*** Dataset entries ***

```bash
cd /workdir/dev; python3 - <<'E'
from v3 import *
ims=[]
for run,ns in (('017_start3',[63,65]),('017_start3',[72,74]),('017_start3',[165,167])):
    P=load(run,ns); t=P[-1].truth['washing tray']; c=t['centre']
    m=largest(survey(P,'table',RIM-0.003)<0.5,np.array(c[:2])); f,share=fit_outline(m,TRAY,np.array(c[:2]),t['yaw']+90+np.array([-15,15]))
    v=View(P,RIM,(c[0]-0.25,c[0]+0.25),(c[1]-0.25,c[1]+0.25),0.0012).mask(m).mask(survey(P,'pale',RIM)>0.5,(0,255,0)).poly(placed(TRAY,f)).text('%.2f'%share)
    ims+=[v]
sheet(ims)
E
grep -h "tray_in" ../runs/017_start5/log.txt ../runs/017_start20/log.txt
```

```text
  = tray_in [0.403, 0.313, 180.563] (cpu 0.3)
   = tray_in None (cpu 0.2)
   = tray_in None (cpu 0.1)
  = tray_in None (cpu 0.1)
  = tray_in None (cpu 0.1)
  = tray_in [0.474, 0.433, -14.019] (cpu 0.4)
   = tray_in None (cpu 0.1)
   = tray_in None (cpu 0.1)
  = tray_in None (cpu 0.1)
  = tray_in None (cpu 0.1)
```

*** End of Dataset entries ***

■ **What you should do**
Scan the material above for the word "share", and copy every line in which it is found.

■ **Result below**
    m=largest(survey(P,'table',RIM-0.003)<0.5,np.array(c[:2])); f,share=fit_outline(m,TRAY,np.array(c[:2]),t['yaw']+90+np.array([-15,15]))
    v=View(P,RIM,(c[0]-0.25,c[0]+0.25),(c[1]-0.25,c[1]+0.25),0.0012).mask(m).mask(survey(P,'pale',RIM)>0.5,(0,255,0)).poly(placed(TRAY,f)).text('%.2f'%share)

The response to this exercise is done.